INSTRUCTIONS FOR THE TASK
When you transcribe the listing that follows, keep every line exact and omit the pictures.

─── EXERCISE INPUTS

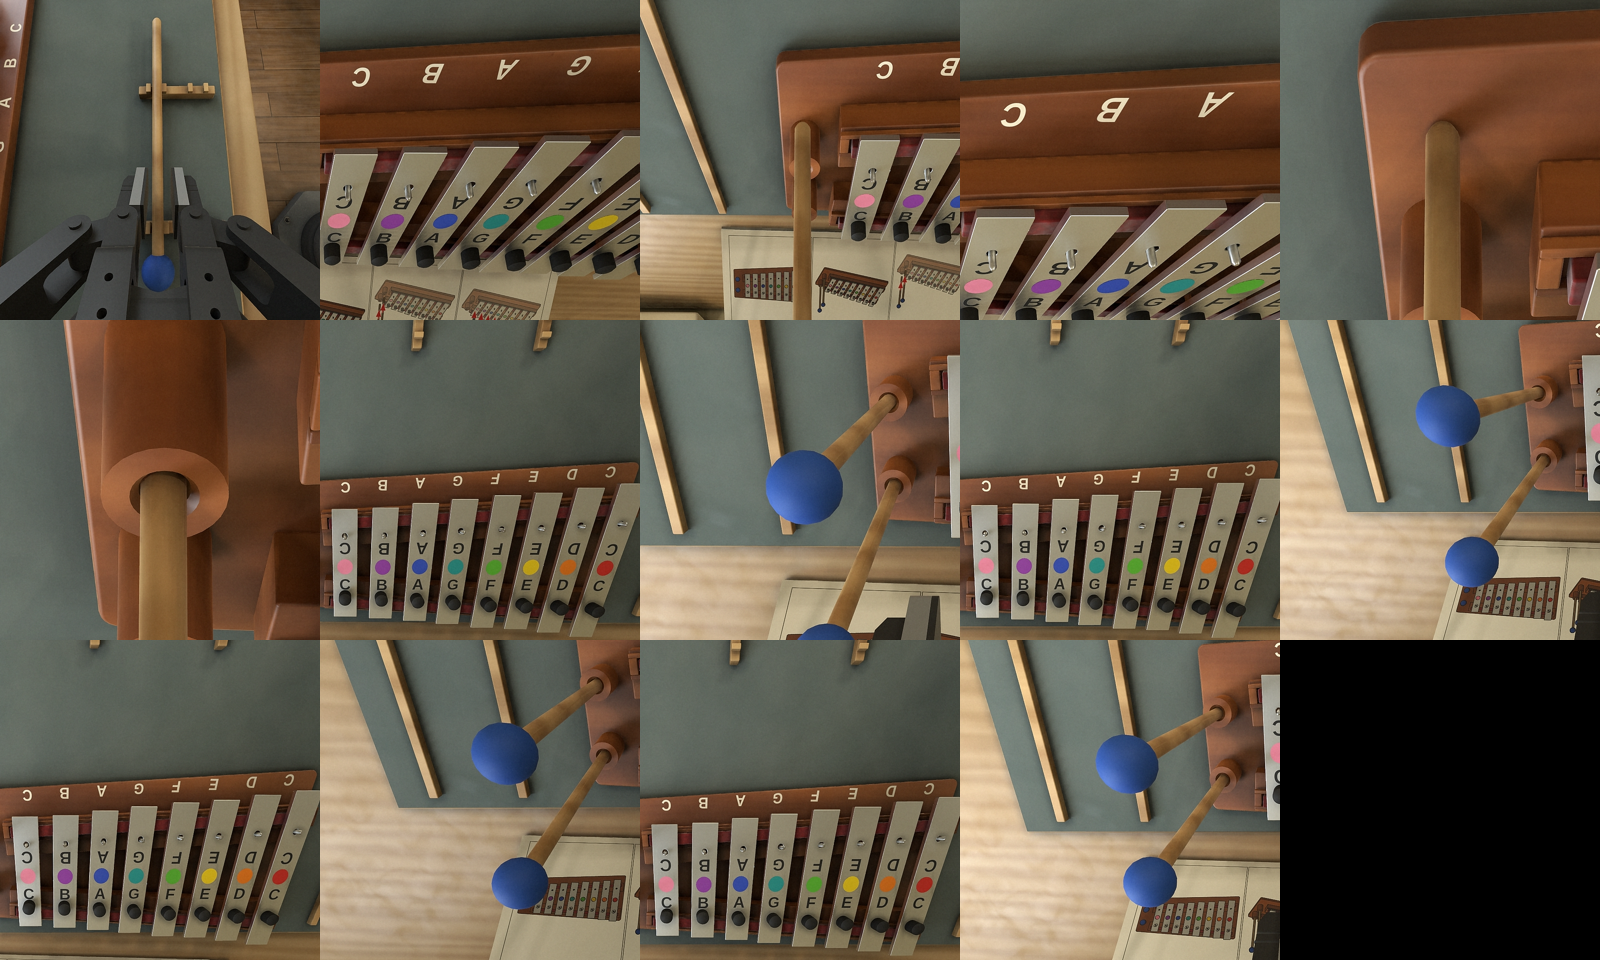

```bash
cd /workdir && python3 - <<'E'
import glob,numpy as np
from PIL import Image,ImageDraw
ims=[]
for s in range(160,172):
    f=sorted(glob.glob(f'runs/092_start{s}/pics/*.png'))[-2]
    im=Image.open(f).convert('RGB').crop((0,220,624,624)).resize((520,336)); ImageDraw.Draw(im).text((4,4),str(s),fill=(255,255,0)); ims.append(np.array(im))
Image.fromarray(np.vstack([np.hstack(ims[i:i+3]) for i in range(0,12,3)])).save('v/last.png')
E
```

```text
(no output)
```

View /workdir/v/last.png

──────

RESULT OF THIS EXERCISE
```bash
cd /workdir && python3 - <<'E'
import glob,numpy as np
from PIL import Image,ImageDraw
ims=[]
for s in range(160,172):
    f=sorted(glob.glob(f'runs/092_start{s}/pics/*.png'))[-2]
    im=Image.open(f).convert('RGB').crop((0,220,624,624)).resize((520,336)); ImageDraw.Draw(im).text((4,4),str(s),fill=(255,255,0)); ims.append(np.array(im))
Image.fromarray(np.vstack([np.hstack(ims[i:i+3]) for i in range(0,12,3)])).save('v/last.png')
E
```

```text
(no output)
```

View /workdir/v/last.png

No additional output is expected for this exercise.